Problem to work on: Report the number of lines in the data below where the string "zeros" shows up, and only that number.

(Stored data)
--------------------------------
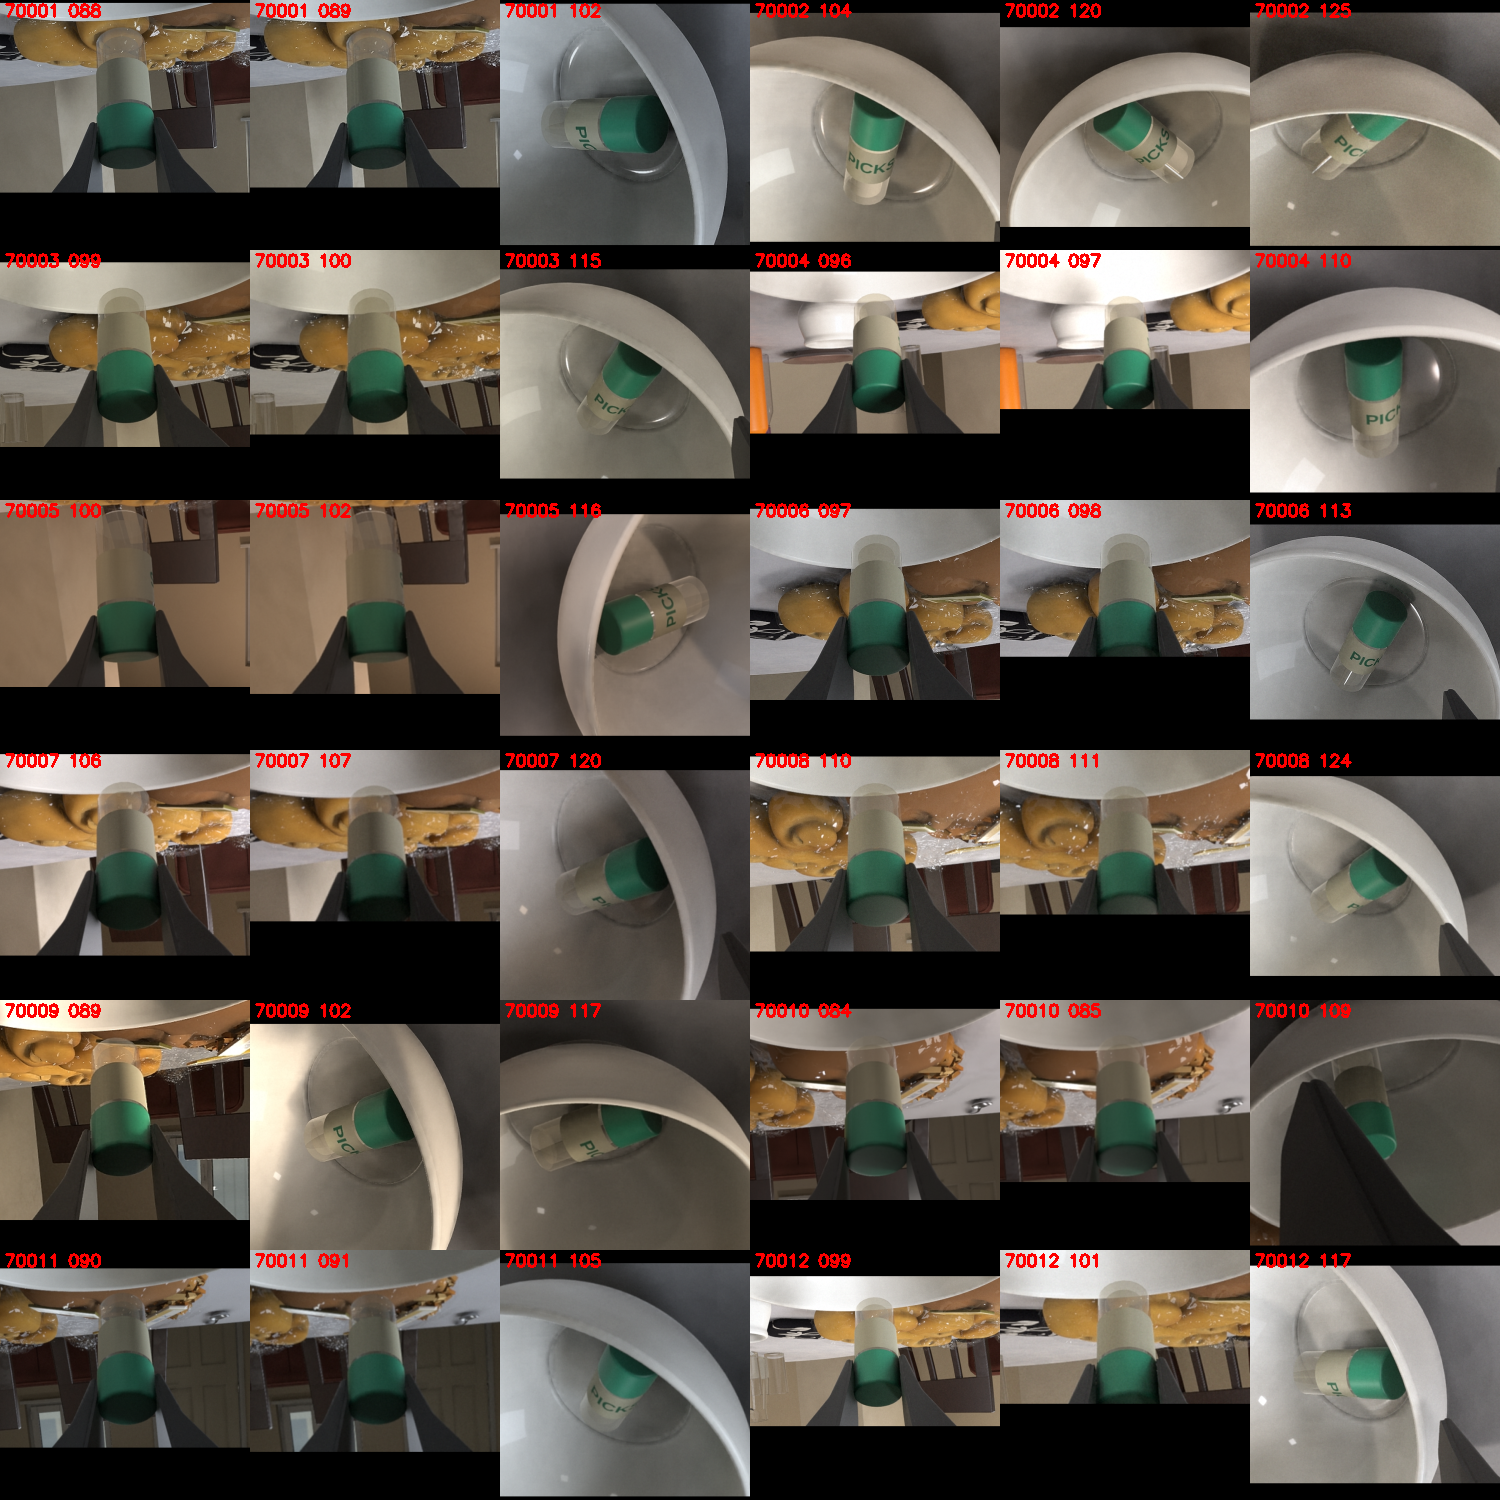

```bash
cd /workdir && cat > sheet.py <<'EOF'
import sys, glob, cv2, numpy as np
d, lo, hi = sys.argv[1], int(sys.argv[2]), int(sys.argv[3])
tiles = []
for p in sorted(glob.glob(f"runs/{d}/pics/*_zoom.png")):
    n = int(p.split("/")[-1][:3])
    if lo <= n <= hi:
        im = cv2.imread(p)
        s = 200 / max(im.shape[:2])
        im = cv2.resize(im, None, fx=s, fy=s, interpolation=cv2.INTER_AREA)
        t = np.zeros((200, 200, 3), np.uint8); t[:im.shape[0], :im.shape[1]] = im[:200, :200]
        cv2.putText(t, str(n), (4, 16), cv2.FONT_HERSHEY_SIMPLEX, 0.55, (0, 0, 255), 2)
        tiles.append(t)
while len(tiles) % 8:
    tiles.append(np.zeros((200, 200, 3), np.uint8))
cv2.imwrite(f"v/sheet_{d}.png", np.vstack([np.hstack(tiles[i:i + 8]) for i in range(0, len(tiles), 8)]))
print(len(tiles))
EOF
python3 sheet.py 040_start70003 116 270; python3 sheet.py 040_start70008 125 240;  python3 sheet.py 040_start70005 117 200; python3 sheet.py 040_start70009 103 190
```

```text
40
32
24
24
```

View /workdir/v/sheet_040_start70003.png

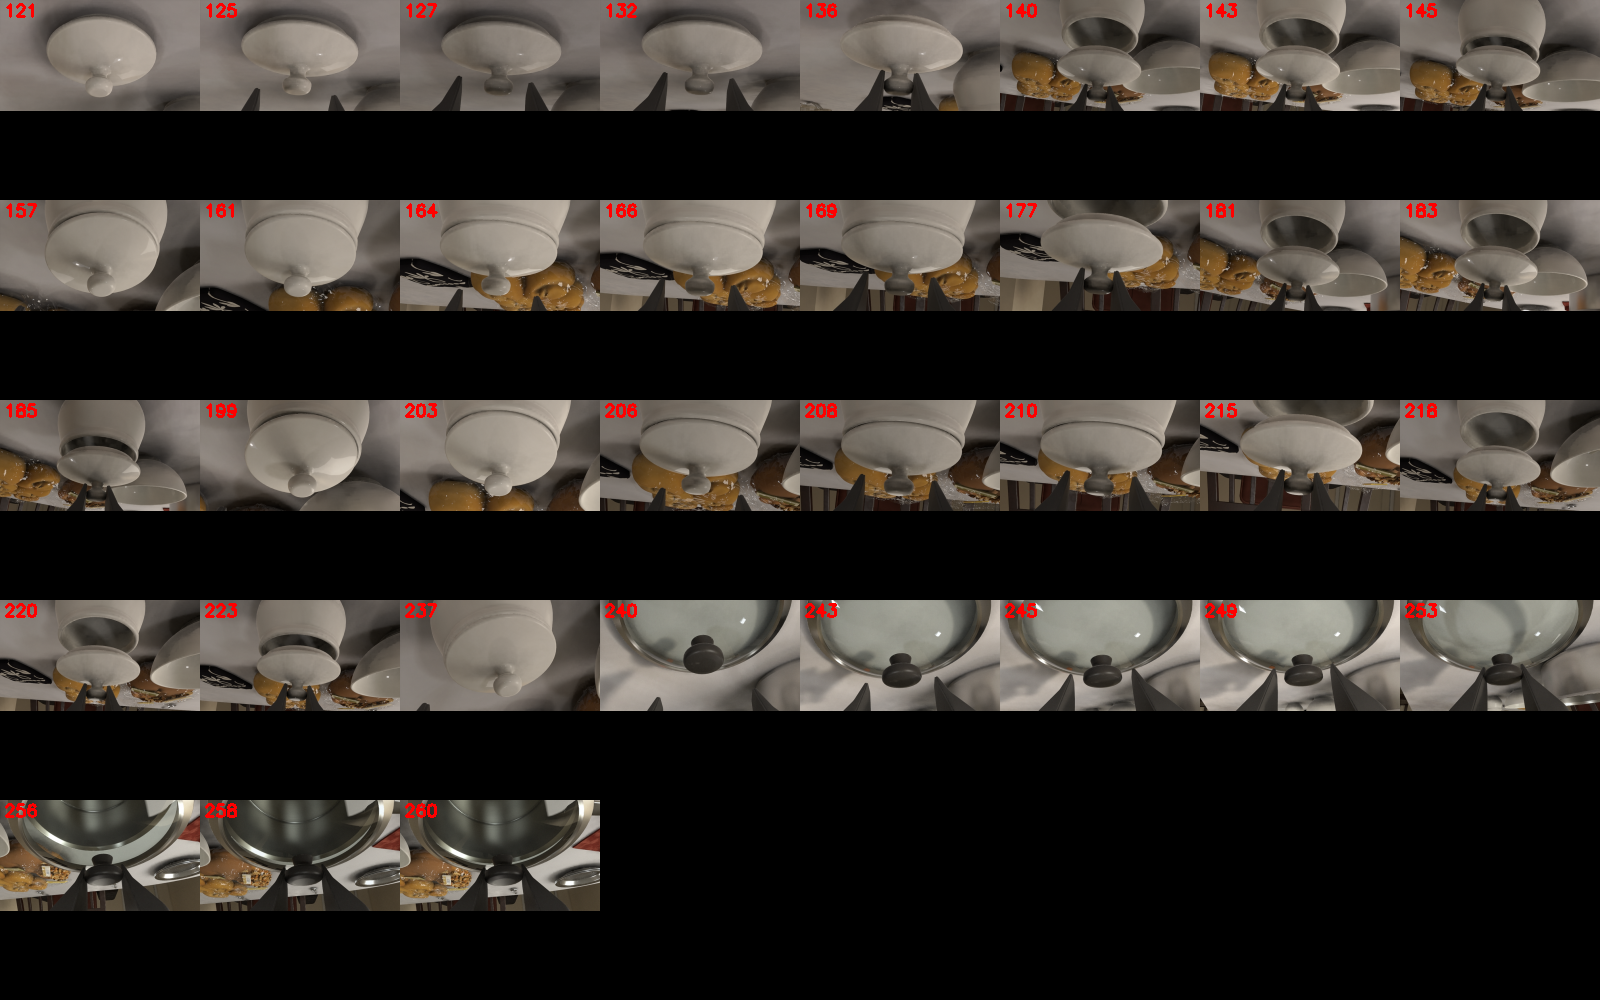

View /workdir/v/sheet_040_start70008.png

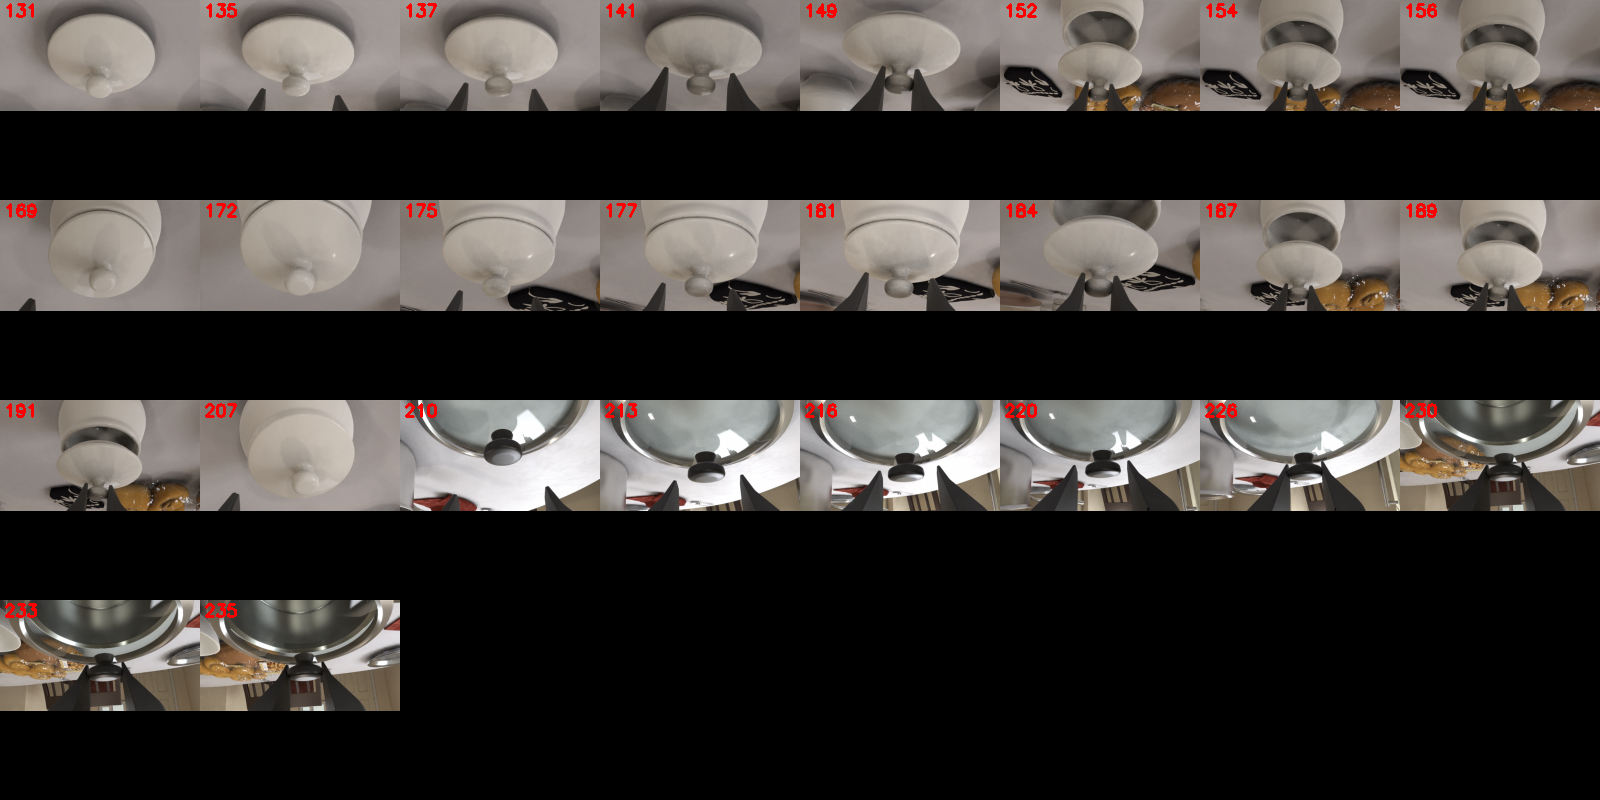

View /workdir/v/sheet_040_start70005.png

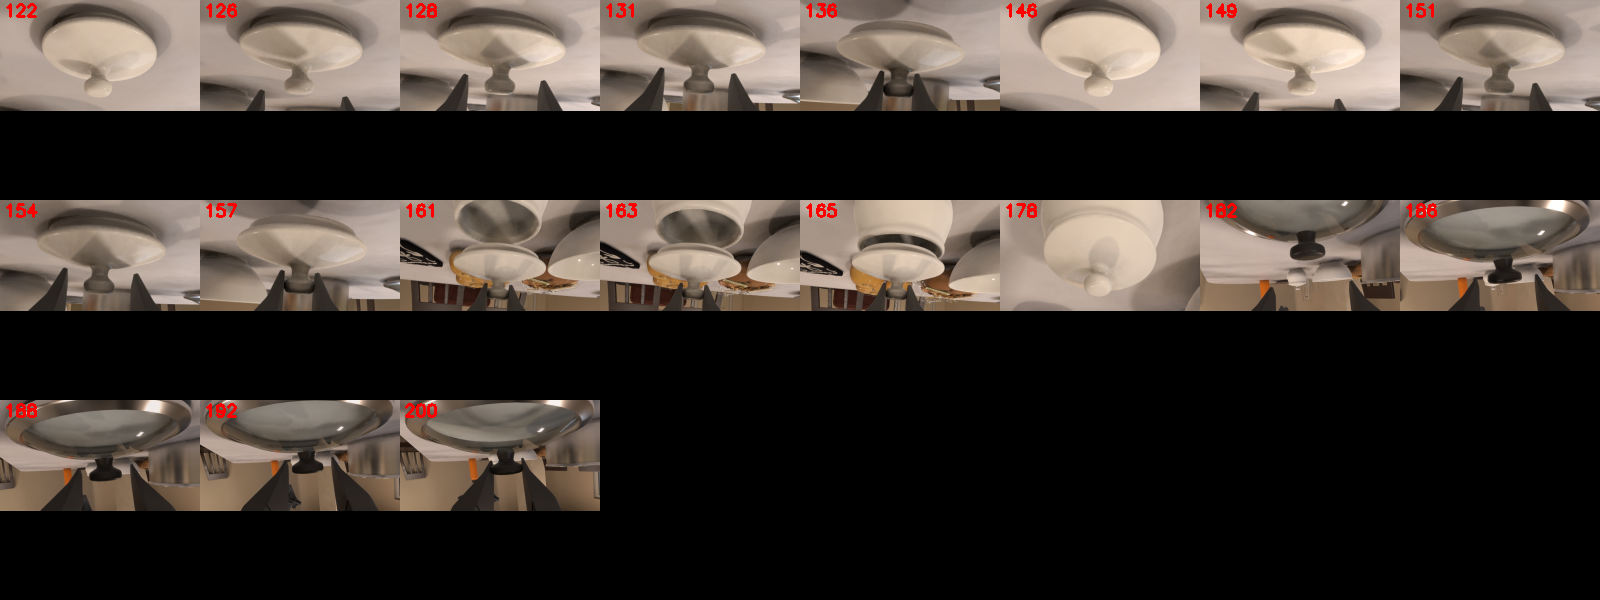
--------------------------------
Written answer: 2